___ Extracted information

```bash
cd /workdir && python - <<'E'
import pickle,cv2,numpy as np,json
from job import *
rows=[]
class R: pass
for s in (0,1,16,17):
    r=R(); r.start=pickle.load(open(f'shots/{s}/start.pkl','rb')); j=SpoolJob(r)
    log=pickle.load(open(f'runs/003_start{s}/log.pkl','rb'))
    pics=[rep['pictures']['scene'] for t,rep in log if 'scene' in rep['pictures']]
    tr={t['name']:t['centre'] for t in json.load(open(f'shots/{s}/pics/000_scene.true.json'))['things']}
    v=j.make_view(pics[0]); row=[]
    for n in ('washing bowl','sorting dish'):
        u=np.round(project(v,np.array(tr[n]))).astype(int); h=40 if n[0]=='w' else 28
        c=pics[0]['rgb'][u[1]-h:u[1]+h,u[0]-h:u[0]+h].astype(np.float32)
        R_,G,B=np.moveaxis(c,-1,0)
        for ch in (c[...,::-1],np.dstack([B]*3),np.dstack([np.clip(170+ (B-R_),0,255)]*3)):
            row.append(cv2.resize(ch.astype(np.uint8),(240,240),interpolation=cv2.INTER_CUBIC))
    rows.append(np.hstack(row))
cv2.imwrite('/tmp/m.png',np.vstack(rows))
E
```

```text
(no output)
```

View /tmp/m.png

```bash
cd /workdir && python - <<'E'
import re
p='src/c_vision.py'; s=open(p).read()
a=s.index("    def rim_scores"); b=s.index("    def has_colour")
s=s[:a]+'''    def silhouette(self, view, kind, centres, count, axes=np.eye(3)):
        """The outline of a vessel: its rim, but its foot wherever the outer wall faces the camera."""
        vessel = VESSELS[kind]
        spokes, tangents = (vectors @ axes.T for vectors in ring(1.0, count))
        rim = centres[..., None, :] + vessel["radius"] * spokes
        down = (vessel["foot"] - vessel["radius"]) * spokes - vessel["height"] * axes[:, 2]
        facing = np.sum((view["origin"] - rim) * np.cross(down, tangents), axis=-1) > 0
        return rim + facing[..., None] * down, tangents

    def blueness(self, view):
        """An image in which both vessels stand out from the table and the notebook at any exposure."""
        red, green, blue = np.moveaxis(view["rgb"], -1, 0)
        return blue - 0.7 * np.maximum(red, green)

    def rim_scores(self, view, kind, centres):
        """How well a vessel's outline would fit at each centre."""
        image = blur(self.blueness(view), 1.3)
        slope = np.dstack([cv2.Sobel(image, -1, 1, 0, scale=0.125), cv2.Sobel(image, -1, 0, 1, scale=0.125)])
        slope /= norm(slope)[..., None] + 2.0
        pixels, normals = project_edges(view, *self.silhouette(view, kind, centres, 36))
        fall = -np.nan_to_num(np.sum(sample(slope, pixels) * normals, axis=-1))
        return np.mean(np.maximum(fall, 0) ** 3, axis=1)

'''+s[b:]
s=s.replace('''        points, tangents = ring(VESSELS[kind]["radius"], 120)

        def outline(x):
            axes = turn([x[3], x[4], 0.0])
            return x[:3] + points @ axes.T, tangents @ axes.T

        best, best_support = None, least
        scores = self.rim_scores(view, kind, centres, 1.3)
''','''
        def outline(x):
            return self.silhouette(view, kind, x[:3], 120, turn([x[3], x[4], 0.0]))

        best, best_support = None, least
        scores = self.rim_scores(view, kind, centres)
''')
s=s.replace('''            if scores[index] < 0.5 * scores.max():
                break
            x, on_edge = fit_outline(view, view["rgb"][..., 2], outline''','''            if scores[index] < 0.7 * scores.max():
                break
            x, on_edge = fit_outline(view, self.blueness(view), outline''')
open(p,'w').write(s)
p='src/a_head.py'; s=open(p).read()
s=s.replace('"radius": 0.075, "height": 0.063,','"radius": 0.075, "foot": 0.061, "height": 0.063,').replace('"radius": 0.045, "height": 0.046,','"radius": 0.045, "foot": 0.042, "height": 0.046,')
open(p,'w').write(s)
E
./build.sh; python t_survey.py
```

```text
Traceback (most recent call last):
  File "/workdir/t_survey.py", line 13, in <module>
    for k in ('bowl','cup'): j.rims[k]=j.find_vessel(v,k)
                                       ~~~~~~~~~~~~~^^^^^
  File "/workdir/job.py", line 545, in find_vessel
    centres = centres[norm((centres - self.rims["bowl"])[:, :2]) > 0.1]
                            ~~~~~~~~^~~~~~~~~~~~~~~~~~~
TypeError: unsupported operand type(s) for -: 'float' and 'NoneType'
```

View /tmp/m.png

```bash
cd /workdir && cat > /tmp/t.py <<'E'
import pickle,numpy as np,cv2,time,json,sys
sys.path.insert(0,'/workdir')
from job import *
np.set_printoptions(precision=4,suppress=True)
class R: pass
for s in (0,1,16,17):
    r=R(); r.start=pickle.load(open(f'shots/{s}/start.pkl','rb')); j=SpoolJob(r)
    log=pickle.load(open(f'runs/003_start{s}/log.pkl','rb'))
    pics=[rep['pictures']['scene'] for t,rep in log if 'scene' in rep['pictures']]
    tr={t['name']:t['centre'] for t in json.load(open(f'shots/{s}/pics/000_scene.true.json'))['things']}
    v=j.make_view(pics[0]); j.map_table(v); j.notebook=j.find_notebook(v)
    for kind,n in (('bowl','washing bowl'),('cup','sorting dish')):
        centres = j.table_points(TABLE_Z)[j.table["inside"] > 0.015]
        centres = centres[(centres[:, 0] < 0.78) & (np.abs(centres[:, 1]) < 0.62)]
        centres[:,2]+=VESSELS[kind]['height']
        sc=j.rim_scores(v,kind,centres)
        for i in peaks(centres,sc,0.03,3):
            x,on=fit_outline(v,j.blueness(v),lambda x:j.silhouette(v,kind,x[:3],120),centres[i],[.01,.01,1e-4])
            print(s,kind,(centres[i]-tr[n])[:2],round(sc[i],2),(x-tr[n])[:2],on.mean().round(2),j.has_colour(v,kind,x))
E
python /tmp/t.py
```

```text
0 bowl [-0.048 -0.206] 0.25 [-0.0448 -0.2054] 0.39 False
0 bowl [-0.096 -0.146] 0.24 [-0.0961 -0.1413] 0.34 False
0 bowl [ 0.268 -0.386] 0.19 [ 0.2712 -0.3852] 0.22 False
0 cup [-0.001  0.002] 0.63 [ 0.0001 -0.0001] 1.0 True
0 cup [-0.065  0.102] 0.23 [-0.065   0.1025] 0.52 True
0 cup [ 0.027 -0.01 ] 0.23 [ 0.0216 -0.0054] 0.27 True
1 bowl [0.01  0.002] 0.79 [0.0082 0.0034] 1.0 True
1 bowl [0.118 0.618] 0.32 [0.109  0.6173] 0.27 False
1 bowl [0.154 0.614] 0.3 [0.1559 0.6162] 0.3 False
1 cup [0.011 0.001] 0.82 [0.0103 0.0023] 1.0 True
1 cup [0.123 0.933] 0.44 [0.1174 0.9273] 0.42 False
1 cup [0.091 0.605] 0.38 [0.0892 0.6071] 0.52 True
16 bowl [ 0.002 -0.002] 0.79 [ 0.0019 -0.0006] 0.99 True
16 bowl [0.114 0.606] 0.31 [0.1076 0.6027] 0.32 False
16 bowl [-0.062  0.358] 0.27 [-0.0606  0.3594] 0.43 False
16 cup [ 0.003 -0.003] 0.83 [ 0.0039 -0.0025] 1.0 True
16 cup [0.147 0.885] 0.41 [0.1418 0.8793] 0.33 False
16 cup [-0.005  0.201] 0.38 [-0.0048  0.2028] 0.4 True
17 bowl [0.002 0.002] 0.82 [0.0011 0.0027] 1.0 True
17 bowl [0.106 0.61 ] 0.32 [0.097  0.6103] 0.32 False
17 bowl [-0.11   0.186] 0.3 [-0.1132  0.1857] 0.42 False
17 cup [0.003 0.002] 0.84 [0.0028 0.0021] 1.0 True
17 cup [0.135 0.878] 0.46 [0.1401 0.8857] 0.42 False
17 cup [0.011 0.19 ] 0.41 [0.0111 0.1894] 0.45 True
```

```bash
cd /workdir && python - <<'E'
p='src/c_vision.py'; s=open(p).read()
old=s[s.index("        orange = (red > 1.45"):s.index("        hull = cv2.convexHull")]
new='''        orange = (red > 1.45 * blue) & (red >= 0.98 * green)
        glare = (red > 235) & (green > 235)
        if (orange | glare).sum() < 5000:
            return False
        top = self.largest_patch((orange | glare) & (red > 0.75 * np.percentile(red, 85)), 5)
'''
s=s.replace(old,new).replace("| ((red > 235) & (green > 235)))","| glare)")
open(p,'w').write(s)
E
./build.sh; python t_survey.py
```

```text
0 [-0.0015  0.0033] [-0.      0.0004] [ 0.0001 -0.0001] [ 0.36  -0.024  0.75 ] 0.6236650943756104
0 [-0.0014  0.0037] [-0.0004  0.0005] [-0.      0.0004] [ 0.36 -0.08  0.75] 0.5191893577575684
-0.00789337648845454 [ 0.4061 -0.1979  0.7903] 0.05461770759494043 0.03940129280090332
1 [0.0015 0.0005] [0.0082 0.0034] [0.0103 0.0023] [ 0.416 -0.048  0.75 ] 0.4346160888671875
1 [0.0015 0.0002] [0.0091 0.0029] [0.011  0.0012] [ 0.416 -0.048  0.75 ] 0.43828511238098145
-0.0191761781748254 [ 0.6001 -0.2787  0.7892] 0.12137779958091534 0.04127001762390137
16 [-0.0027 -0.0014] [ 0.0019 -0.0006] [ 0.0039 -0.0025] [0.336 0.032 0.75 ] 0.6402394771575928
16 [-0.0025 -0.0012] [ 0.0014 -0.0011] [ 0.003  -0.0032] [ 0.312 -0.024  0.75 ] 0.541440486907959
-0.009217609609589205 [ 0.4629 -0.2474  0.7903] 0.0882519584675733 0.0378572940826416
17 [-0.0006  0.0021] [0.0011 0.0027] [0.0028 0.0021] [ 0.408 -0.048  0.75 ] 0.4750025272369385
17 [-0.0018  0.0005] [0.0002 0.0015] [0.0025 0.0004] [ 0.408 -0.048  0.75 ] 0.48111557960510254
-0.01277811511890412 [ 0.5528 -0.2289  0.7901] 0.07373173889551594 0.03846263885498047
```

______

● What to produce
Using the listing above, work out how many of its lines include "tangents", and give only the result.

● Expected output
5